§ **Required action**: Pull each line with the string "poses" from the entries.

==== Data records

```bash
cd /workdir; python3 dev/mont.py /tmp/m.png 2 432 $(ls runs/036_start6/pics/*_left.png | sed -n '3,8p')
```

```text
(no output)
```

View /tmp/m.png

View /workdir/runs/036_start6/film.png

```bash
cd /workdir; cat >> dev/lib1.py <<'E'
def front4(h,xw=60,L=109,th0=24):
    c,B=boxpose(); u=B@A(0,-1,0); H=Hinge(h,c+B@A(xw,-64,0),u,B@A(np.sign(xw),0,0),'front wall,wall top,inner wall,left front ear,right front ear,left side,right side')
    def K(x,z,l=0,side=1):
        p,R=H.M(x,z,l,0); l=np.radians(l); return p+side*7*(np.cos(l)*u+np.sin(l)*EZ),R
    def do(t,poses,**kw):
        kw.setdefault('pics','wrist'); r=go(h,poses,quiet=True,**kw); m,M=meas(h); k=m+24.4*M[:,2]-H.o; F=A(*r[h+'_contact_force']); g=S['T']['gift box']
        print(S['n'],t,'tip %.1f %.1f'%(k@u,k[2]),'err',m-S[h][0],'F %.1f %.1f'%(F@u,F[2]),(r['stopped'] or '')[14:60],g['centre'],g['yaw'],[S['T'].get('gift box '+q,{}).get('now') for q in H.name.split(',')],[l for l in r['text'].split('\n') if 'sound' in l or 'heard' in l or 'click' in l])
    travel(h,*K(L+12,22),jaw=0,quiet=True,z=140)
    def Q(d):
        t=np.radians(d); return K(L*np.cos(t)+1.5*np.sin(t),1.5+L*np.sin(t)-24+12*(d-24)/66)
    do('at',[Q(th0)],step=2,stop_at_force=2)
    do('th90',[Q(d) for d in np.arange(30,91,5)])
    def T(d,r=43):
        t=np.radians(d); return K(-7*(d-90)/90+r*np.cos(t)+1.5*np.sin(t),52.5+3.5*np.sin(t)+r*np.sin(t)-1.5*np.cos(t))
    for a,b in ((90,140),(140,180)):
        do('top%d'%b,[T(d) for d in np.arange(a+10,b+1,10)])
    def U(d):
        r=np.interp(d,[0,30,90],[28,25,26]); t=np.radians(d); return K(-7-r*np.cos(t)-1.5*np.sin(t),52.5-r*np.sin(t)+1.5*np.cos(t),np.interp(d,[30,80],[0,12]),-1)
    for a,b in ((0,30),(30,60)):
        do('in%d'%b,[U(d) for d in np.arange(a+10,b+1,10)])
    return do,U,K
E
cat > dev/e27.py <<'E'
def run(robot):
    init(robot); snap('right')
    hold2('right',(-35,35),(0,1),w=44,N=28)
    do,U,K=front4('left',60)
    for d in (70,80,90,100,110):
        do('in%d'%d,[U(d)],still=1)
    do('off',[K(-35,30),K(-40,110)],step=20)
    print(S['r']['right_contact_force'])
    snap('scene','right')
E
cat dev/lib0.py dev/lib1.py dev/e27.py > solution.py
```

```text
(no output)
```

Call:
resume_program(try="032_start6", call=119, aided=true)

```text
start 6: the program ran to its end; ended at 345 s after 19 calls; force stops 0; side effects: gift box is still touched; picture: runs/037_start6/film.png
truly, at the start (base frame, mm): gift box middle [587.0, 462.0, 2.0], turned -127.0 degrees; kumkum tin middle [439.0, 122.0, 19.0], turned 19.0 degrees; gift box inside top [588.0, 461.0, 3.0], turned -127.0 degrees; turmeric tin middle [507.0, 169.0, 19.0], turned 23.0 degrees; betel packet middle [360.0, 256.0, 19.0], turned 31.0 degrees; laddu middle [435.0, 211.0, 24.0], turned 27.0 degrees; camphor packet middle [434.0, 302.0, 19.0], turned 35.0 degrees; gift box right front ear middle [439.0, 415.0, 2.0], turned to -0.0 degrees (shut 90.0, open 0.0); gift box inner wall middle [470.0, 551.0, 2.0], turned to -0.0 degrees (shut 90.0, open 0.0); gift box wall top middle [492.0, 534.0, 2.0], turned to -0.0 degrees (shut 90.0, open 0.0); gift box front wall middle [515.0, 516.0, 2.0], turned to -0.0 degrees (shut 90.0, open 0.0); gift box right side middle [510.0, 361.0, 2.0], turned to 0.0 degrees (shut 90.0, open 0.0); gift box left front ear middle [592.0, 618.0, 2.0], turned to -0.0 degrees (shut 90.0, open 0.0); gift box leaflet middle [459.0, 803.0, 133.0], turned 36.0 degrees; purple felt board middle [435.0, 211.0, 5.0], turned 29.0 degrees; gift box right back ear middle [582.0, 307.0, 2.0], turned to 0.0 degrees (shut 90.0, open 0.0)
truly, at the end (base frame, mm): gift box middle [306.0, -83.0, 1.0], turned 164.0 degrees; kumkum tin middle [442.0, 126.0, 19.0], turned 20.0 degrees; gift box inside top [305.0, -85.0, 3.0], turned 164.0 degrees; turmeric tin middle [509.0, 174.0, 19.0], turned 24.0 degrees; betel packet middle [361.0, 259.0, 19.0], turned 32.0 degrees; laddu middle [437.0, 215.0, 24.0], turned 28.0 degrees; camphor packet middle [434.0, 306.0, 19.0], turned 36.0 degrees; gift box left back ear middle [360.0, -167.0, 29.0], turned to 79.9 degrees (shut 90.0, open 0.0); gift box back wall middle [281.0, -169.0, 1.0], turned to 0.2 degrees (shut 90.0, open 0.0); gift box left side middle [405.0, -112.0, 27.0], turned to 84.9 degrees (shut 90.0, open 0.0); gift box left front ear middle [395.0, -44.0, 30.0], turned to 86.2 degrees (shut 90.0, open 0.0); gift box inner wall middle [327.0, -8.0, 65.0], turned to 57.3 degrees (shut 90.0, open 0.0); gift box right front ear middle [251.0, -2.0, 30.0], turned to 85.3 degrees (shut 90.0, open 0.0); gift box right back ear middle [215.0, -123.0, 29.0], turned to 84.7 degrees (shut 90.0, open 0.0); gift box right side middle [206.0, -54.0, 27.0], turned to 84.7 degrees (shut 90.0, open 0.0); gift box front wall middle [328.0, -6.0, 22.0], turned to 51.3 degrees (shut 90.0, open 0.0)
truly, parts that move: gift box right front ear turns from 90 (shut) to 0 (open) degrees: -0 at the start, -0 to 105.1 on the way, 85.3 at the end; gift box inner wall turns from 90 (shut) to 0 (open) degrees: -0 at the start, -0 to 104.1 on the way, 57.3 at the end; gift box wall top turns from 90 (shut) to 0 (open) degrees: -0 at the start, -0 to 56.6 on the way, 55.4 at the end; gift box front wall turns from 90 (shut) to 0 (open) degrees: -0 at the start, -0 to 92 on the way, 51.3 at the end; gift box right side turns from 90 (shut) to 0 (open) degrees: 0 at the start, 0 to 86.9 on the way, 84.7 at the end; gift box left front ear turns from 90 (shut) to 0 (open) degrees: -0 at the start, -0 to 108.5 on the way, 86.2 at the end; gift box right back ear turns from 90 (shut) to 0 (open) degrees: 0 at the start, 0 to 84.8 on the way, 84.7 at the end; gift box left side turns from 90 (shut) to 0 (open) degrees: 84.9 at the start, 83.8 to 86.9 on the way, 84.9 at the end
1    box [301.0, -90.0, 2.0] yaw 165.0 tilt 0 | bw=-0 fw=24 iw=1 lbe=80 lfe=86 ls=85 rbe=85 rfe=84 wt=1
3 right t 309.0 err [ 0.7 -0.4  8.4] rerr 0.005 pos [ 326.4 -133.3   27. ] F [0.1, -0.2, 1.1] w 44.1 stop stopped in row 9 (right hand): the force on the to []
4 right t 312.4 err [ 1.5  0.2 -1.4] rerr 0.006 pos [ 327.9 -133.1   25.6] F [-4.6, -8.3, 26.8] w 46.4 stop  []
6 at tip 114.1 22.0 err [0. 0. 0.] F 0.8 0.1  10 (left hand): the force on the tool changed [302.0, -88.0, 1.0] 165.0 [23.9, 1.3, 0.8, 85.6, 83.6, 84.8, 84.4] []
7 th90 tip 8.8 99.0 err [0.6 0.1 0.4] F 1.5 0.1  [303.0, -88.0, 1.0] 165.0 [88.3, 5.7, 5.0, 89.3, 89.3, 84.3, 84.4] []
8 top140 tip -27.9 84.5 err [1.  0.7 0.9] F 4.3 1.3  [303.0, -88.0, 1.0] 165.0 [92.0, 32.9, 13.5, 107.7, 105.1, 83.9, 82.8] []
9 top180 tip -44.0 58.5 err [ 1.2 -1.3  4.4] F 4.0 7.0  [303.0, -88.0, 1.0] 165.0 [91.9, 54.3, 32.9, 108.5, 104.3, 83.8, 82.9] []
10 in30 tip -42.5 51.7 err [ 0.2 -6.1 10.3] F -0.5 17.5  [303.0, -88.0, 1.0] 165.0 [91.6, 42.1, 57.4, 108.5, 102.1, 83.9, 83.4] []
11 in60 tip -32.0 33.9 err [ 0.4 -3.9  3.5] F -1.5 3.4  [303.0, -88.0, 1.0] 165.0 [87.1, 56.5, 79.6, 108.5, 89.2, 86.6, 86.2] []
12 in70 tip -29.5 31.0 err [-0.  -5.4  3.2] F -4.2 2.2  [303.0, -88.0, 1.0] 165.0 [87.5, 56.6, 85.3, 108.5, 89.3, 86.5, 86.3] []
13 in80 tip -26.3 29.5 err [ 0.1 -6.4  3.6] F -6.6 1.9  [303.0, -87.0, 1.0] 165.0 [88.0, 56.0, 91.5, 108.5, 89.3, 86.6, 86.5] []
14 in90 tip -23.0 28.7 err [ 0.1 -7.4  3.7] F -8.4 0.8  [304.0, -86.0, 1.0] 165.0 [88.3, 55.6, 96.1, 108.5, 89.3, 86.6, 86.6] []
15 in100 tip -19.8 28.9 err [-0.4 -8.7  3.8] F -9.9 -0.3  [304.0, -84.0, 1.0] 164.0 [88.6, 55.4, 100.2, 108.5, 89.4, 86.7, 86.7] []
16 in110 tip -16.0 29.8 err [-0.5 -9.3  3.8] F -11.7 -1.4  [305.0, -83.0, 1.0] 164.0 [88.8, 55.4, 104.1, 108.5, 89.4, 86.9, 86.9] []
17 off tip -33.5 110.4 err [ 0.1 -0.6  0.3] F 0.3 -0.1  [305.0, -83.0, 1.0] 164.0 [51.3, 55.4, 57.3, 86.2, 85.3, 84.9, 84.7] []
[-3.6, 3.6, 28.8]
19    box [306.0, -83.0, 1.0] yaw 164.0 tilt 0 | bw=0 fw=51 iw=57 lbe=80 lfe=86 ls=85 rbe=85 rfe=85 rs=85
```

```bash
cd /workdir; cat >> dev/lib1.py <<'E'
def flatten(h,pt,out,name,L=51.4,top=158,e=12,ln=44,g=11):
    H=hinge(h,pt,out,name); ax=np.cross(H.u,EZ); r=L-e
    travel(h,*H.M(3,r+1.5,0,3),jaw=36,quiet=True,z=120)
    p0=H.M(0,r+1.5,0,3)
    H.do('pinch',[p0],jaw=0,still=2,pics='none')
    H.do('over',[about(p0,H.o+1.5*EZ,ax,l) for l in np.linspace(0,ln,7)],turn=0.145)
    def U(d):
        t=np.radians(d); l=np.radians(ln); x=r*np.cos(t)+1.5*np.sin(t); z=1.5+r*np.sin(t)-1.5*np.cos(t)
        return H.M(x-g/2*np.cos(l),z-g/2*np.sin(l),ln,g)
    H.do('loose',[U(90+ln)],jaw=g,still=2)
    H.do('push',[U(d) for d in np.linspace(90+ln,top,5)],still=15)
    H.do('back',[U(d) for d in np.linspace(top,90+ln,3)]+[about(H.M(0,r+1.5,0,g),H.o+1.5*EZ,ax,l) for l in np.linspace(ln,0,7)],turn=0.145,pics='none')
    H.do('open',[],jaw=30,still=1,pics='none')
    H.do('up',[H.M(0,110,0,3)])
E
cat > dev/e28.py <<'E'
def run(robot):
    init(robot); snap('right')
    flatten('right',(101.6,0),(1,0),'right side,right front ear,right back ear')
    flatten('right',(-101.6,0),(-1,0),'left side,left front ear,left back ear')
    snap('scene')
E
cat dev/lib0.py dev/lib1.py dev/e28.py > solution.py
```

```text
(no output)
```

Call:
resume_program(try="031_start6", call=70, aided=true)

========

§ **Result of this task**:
    def do(t,poses,**kw):
        kw.setdefault('pics','wrist'); r=go(h,poses,quiet=True,**kw); m,M=meas(h); k=m+24.4*M[:,2]-H.o; F=A(*r[h+'_contact_force']); g=S['T']['gift box']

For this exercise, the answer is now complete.